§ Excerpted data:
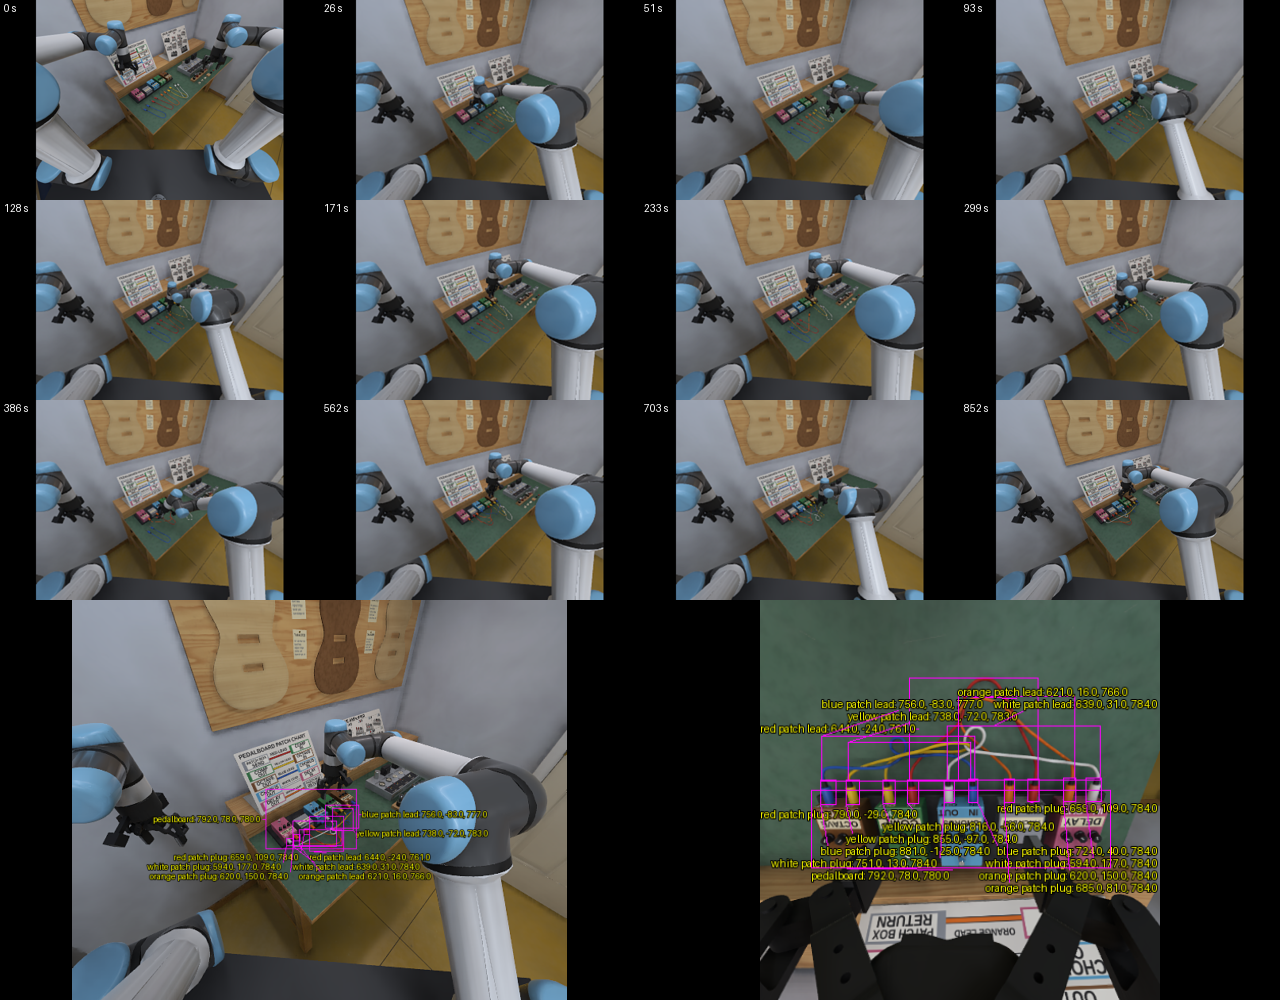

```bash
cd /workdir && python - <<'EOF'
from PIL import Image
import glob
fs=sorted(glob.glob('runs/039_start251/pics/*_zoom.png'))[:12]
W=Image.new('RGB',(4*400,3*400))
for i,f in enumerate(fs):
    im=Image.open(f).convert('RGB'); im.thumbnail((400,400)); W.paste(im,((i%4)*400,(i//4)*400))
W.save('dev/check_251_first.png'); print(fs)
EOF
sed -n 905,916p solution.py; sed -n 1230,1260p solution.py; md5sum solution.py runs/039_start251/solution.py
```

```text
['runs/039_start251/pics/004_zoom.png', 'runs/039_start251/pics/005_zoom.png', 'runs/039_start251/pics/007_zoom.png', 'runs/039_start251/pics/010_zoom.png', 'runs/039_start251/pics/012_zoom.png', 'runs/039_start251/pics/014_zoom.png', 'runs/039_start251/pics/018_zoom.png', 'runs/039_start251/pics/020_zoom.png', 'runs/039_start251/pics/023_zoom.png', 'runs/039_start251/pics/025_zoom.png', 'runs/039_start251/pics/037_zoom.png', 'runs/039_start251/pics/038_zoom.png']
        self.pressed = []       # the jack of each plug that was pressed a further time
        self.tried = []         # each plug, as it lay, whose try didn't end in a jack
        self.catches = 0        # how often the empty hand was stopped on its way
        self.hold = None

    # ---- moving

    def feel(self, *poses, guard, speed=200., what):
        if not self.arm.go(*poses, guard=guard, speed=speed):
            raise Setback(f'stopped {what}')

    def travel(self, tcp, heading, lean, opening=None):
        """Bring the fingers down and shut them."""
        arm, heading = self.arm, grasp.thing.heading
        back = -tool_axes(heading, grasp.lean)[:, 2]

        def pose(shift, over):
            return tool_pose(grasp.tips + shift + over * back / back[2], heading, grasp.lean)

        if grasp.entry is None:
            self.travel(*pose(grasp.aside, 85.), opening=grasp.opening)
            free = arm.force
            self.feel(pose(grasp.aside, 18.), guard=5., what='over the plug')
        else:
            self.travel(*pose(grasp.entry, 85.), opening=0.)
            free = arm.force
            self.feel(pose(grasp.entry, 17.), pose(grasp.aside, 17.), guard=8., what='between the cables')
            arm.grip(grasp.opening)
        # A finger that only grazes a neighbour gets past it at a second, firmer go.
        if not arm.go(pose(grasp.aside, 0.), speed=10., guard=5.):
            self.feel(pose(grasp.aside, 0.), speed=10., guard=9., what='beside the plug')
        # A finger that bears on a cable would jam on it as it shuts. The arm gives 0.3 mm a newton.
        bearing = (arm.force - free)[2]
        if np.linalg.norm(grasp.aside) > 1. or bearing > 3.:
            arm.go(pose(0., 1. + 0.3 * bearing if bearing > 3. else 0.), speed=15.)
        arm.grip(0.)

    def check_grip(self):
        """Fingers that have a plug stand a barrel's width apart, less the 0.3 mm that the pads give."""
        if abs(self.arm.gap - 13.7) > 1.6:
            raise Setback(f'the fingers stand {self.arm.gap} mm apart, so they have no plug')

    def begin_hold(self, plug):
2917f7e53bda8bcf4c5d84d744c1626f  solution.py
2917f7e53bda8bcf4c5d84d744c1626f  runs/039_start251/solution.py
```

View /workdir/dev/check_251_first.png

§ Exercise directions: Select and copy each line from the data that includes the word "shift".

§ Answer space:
        def pose(shift, over):
            return tool_pose(grasp.tips + shift + over * back / back[2], heading, grasp.lean)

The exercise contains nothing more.